Viewpoint FROM THE CHIEF MEDICAL EDITOR
Second-Guessing a Fellow Surgeon
Larry E. Patterson, M.D.
We all have certain beliefs about a number of ophthalmic issues. I'd like to share a few of mine with you, unrelated though they may seem to be initially.
1. People with only one good seeing eye should wear glasses most of their waking hours for protection from injury. I was taught this in residency. Do they still teach this? It makes sense. Most of us have a spare eye in the event of an accident, but the person with only one eye has no backup.
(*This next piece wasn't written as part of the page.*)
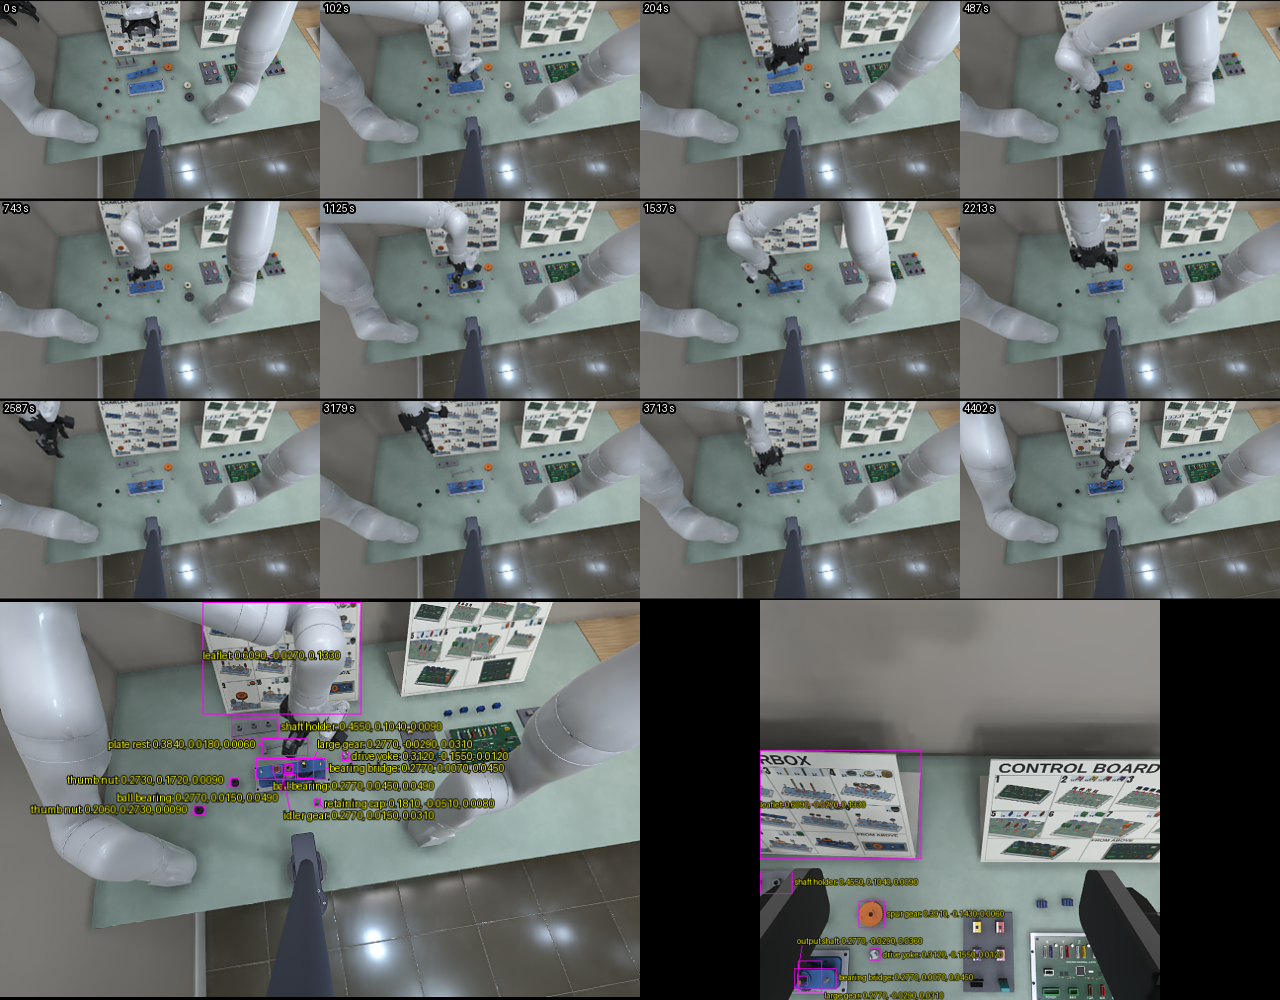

2. By the same token, people with only one good seeing eye should strongly be discouraged from wearing contact lenses or refractive surgery. For one, we've introduced a small but real risk to their only good eye. Second, see number one! I know there might be some occasional unusual circumstance where someone occasionally needs to be able to see without correction (an actor for example), but it's the exception, not the rule.
3. You should avoid multifocal implants in someone who has significant ocular pathology such as amblyopia, macular degeneration, corneal scarring, etc. Your patient is paying extra out-of-pocket money for an enhanced result. Again, with rare exception, you want to avoid disappointment in these patients. Plus, these folks need all the contrast sensitivity they can get.
4. If you use a premium implant, you need a premium postoperative refractive result. That means no significant astigmatism, and the sphere should be very close to your target.
So, imagine my reaction when the following patient came to me for advice. A very nice man in his late 70s presented with a history of a prosthesis after enucleation following a knife injury as a child. His fellow eye had a lifelong history of less than perfect vision, presumably from amblyopia. Our examination of that fellow eye revealed 2 diopters of cylinder, mild macular degeneration, and a multifocal posterior chamber lens implant. His uncorrected vision was 20/60 at distance, J8 at near. His best corrected vision was 20/40 at distance, J3 at near.
I'm trying to be fair to the surgeon. Perhaps the cataract was too dense preoperatively to detect the macular changes. Perhaps the patient failed to mention the history of poor vision in that eye. But this doesn't help my conundrum with items 1 and 2 above.
Does this scenario bother you? Does anyone have any advice as to what to say to this patient who is very unhappy about his outcome, especially since he paid a lot of money out of pocket for a premium lens? Would any of you do anything for him, outside of prescribing prescription spectacles to help him see better and to protect his only remaining eye?
I'd appreciate your thoughts, especially from those in academia who are teaching our future eye surgeons.